Let us again, for clarity sake, list the global problems for food production:

  1. Land degradation (loss of soil quality)
  2. Shortages of farmland
  3. Loss of biodiversity
  4. Shortages of water resources

Taking into account that we do not need the quality soil of farmland to produce food, having a lot of opportunities to realize a daunting amount of food in containers and by applying vertical gardening (more production under controlled conditions in less space);

Taking into account that, if applying the well-known system of rotation, keeping huge areas barren for a longer period (as food is produced meanwhile in containers), a gain in biodiversity will appear;

Taking into account that, if applying container gardening and vertical gardening for food production all over the world, in rural and in urban environment, less irrigation water will be used for production of an even bigger quantity of food;

We conclude that container gardening and vertical gardening should be seriously considered as valid solution for the problems cited above.

This is not a personal message, but a consideration of the multitude of people already applying container gardening and vertical gardening in these difficult times of the universal food crisis.

If a housewife can’t afford anymore to buy the necessary food, she has to produce it herself at home, in her small backyard, on her balcony, on the windowsills, …

That’s what she sees in the mirror.


Jojo ROM’s comment :

“Willem, your messages are all inspiring and based on scientific findings of the observable situations.

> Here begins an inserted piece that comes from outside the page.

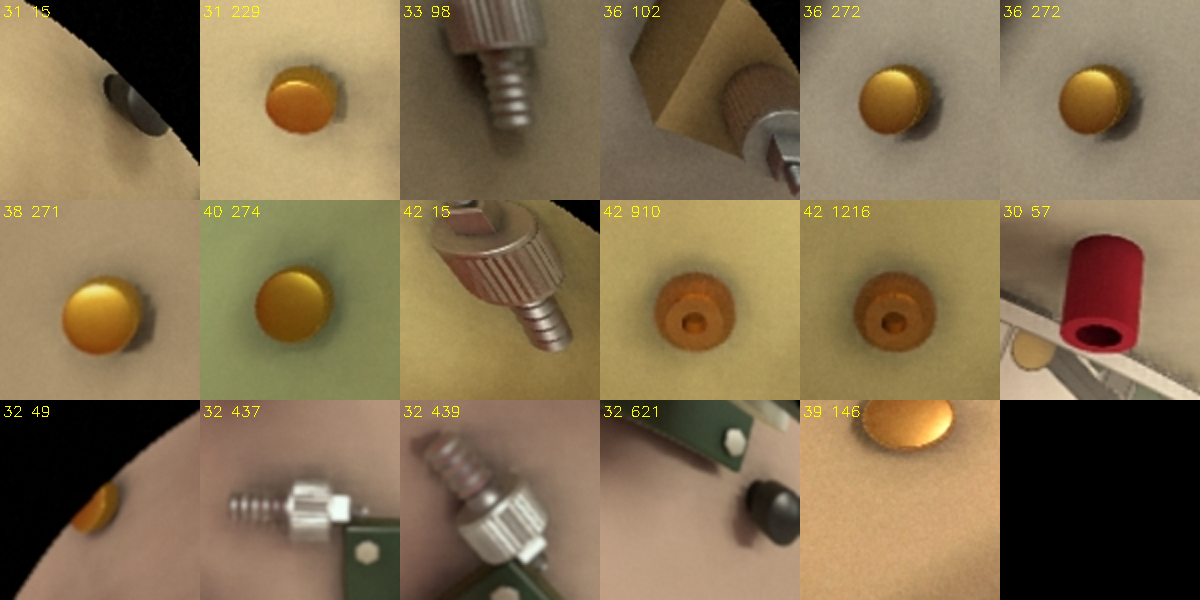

May the world see the current situation in this kind of lens and understand not only how scientists see things, but also notice the immediate challenges and implications of the scientific data for their eating table. We, on our part, will work  the best way we can to promote the whole idea of democratizing agriculture (letting everyone participate in food production), so that the survival of billions of people (growing number each second) will no longer add more pressure on the environment.

Willem, your work is what I personally call “the social value of scientific knowledge”.  You inspired us with all your blogs.


Author: Willem Van Cotthem

Honorary Professor of Botany, University of Ghent (Belgium). Scientific Consultant for Desertification and Sustainable Development.